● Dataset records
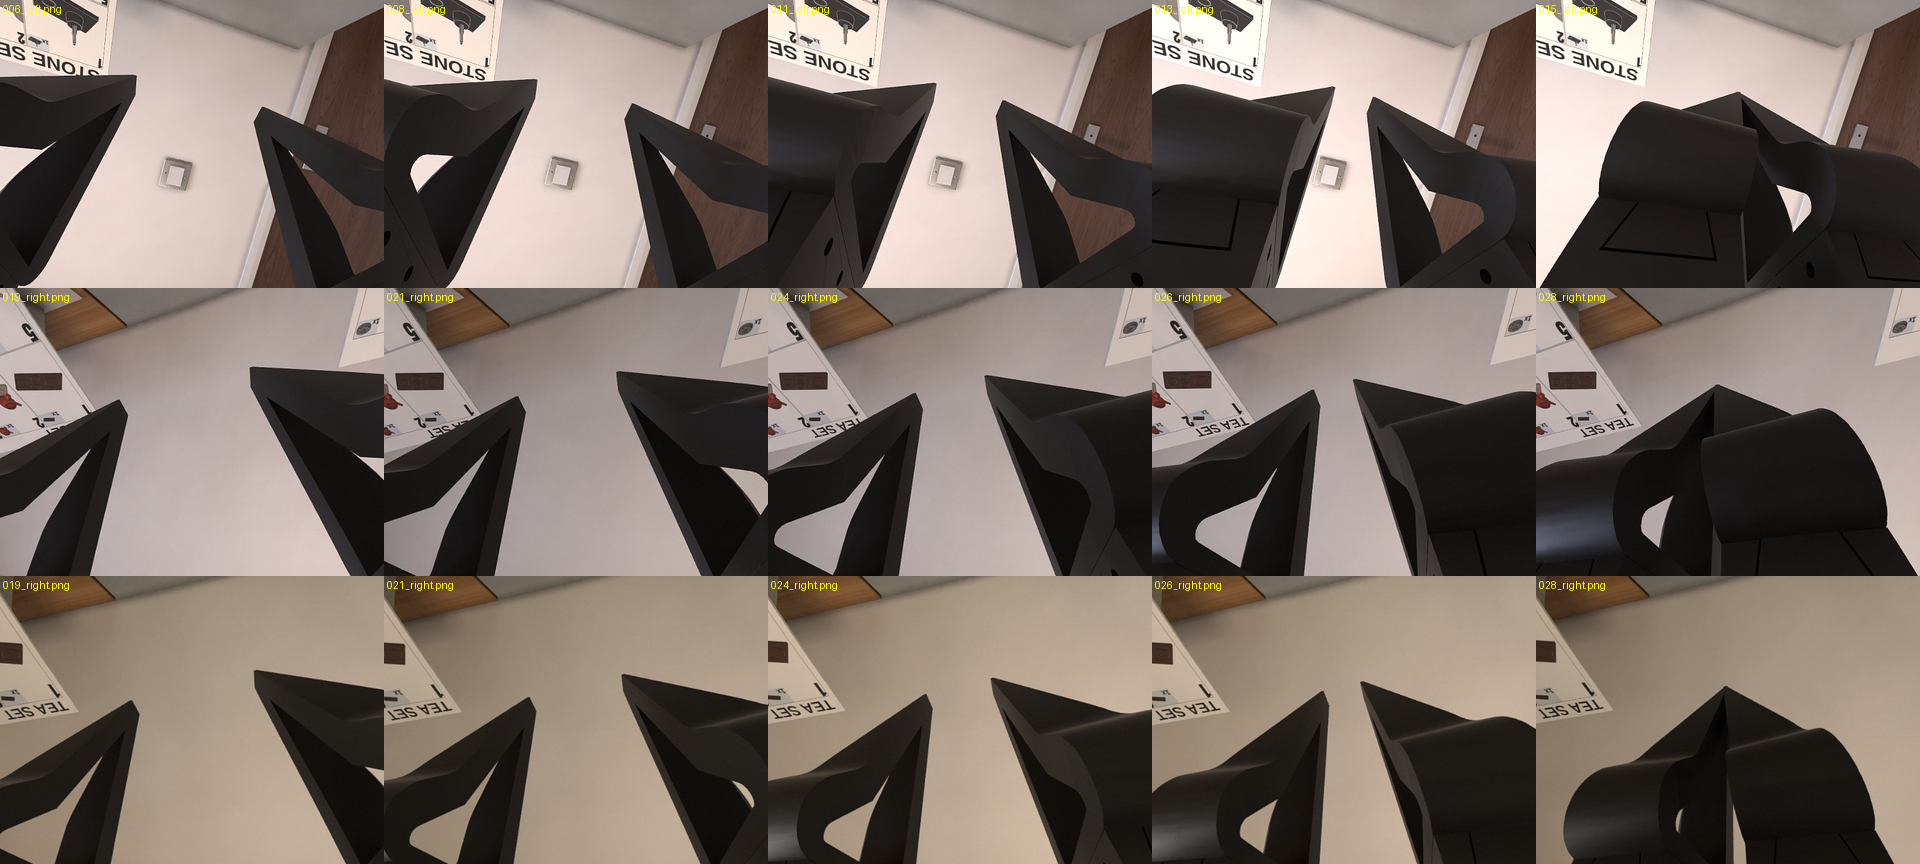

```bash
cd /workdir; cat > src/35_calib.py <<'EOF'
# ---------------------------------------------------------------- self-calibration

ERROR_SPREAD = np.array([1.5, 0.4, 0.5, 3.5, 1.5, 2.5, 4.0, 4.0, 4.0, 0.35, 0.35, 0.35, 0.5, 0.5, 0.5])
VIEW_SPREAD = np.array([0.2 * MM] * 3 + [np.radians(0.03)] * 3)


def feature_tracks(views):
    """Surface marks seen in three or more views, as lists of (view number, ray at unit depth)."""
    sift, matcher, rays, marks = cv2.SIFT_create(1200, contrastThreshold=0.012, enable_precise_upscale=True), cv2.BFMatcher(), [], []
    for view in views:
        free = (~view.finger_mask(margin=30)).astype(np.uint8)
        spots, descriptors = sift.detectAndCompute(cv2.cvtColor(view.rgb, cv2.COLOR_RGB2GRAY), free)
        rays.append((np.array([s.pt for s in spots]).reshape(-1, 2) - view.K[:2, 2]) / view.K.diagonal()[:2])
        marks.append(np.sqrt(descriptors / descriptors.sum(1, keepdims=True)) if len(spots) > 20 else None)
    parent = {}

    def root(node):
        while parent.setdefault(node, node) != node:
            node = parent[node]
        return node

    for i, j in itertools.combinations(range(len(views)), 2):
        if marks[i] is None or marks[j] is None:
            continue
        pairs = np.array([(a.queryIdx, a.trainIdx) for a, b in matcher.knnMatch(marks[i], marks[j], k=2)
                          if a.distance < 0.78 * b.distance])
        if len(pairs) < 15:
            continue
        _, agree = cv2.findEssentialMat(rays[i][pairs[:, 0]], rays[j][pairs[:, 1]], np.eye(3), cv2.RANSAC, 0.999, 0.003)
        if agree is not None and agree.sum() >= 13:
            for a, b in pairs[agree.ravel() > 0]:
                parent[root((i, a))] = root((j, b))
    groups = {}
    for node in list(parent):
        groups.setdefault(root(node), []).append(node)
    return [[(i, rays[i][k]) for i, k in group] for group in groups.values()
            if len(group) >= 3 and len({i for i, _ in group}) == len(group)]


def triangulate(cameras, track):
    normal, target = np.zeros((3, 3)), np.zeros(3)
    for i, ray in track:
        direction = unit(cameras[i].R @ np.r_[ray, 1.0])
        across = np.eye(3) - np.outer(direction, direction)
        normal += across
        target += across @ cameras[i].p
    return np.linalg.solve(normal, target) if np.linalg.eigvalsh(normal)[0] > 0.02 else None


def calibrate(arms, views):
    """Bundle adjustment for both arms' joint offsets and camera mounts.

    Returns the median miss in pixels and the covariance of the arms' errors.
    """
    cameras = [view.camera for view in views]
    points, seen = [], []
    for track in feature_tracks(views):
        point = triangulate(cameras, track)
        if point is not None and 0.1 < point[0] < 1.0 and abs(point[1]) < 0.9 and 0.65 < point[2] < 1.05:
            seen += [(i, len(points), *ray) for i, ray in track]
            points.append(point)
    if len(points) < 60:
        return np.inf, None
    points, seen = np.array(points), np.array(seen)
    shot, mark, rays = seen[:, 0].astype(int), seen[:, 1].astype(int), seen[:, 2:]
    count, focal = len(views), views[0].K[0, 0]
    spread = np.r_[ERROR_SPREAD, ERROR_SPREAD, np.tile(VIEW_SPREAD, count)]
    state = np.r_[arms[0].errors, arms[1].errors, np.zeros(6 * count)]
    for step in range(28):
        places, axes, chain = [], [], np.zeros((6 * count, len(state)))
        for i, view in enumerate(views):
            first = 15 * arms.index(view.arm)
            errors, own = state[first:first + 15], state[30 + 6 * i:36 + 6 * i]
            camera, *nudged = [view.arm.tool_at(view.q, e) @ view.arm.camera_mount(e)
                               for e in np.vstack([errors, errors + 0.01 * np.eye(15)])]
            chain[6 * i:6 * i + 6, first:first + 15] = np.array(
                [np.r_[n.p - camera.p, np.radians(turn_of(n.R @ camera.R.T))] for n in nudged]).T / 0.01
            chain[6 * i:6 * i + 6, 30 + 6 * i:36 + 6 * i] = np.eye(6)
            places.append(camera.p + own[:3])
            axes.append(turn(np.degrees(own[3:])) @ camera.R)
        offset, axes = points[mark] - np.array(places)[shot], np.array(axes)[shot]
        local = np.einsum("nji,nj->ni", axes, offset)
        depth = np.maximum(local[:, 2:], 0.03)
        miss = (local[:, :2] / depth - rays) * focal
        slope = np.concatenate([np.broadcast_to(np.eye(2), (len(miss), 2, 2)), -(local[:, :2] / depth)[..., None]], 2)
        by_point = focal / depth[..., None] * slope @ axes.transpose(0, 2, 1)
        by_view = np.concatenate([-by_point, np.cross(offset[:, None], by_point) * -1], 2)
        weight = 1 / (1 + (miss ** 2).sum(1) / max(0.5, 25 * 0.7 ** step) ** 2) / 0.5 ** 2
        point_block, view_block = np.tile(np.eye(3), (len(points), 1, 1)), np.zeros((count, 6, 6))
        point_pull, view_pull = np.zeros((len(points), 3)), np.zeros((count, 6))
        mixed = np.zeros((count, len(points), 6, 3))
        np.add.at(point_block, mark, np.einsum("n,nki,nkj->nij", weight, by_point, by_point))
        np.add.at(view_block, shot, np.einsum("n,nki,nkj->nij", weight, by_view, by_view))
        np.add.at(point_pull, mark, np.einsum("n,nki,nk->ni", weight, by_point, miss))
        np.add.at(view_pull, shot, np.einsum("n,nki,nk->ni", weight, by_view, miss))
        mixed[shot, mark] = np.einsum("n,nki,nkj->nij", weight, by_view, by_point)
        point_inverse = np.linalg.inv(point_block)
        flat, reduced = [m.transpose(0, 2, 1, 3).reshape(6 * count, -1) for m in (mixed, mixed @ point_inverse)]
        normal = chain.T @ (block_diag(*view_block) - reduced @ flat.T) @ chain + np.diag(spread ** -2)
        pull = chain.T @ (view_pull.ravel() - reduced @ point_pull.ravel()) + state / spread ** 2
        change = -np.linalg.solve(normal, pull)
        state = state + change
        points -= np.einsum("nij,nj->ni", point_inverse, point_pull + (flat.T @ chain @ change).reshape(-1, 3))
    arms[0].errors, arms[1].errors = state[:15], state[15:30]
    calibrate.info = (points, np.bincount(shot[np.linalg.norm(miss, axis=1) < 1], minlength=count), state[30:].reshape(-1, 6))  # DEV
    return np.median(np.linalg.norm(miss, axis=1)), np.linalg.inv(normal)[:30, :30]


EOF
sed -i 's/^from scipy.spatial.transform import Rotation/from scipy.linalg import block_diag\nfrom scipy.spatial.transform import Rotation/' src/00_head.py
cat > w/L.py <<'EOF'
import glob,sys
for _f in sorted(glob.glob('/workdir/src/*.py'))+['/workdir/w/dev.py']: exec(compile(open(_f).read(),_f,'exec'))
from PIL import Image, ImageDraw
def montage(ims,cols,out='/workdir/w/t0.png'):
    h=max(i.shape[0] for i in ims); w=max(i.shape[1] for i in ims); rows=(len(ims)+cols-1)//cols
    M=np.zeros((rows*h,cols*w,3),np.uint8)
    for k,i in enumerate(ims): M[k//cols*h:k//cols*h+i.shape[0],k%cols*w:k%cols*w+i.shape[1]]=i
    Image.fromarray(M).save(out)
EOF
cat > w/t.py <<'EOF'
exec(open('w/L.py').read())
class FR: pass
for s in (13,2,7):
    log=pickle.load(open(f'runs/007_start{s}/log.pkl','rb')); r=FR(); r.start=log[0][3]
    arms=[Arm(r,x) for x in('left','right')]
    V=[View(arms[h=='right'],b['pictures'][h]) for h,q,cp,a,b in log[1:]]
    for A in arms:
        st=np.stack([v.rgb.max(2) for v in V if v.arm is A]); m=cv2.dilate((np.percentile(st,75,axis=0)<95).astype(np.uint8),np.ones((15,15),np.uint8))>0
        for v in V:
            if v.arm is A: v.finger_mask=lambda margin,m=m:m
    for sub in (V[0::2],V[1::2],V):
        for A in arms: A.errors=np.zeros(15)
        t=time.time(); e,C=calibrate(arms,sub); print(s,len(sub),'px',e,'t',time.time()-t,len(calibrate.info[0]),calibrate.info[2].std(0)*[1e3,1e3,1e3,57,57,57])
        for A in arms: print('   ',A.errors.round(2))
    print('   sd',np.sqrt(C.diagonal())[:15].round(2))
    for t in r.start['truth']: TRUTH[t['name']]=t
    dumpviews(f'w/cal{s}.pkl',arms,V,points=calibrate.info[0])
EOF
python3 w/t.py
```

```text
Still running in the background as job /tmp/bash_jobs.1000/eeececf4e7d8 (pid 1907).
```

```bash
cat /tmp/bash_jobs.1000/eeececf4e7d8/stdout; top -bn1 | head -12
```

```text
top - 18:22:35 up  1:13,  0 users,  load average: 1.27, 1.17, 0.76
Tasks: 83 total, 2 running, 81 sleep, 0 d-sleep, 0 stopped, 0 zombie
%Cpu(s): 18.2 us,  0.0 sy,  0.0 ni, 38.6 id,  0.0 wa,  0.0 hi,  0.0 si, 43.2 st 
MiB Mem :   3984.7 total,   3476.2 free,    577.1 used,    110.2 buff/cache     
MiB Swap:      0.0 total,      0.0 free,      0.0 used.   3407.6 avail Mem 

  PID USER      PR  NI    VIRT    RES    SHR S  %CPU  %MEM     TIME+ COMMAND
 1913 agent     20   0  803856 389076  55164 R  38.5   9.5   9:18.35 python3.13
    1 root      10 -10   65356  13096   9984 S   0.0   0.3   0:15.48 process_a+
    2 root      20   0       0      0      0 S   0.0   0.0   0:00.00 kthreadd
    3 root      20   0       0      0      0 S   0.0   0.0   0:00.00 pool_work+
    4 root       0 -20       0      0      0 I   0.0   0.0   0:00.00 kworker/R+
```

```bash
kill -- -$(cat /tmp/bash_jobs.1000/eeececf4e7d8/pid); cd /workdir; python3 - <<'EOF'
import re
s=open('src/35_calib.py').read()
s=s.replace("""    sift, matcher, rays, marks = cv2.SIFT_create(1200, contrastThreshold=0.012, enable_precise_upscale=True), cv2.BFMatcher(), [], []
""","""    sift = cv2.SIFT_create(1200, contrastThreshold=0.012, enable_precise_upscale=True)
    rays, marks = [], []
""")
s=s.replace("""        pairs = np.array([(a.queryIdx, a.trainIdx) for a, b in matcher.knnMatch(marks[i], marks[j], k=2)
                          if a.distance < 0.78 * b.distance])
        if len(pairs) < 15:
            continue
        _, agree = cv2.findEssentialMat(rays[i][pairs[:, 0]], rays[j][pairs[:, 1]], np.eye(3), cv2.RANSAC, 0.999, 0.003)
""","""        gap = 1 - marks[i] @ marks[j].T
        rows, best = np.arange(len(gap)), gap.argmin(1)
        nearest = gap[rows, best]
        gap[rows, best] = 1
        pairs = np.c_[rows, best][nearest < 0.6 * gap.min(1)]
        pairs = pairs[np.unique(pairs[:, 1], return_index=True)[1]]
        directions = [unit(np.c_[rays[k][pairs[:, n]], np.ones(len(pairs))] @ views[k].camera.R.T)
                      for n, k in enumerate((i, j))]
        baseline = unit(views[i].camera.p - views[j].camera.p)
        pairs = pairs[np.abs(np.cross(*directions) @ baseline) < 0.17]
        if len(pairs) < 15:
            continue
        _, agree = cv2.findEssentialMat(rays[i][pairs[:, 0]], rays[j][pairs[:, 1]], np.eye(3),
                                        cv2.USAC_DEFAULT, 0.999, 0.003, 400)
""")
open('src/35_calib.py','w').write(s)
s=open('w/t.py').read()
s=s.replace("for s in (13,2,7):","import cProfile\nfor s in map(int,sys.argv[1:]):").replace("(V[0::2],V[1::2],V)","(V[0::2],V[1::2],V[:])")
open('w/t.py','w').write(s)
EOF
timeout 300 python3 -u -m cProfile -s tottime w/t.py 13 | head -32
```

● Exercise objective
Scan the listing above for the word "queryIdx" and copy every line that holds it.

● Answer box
        pairs = np.array([(a.queryIdx, a.trainIdx) for a, b in matcher.knnMatch(marks[i], marks[j], k=2)
s=s.replace("""        pairs = np.array([(a.queryIdx, a.trainIdx) for a, b in matcher.knnMatch(marks[i], marks[j], k=2)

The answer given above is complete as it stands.